El breve “Carillon des morts” de Corrette. El CD de Telemann que de hecho oía cuando tuvo lugar la avería, interpretado por mi sobrino Alejandro Marías (violonchelo) y mi hermano Álvaro (flauta), entre otros… No han sido los únicos músicos de mi familia.
 Mi tío Odón Alonso fue director de orquesta
 Mi tío Enrique Franco fue crítico en la radio y en EL PAÍS hasta su muerte.
 La música, supongo, ha estado presente en mi vida desde siempre, quizá por eso la echo tanto en falta.

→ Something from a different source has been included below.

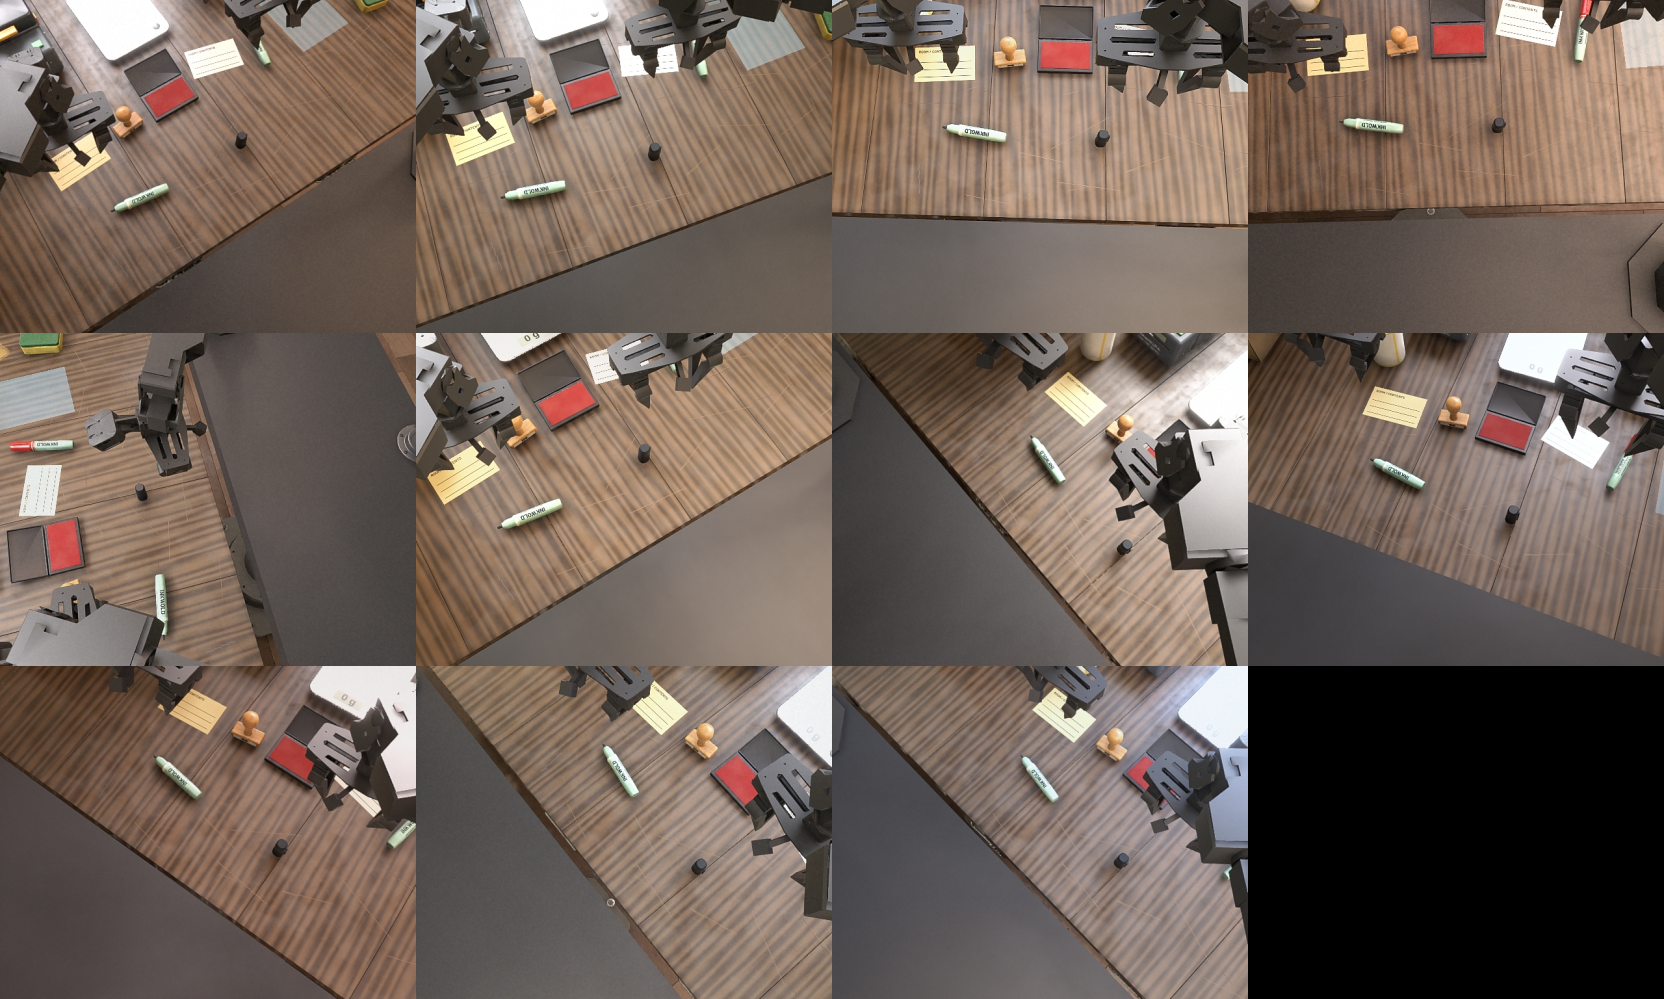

Al cabo de unas semanas de abstinencia, me di cuenta de que silbaba y tarareaba mucho más de lo que suelo: si está uno privado de melodías, las reproduce como puede. 
Y entonces caí en que esas dos actividades, silbar y tararear, eran frecuentísimas en mi infancia y adolescencia, mientras que ahora están casi desaparecidas. 

Uno oía silbar a los hombres por la calle (todos se conocían la propia “Solo ante el peligro”, por ejemplo, y “El puente sobre el río Kwai”, entre otras muchas), y canturrear a las mujeres mientras se arreglaban o atendían sus quehaceres.
 Tal vez por eso los españoles sabían entonar y no desafinaban en exceso, a diferencia de lo que hoy ocurre. 
No había música por doquier (a menudo indeseada y atronadora, como la que invade las calles desde las tiendas), y no se creía, como creen los famosos concursantes, que cantar bien consiste en vocear a pleno pulmón y con espantosas “rúbricas”. 
No solemos acordarnos de que a lo largo de la historia la humanidad sólo oía música cuando alguien —rara vez— se la tocaba, o cuando ella la reproducía con sus voces y sus silbidos. Hasta que uno la pierde, no repara en nuestra inmensa suerte de haber nacido en esta época, en la que uno elige qué y cuándo, y milagrosamente lo oye.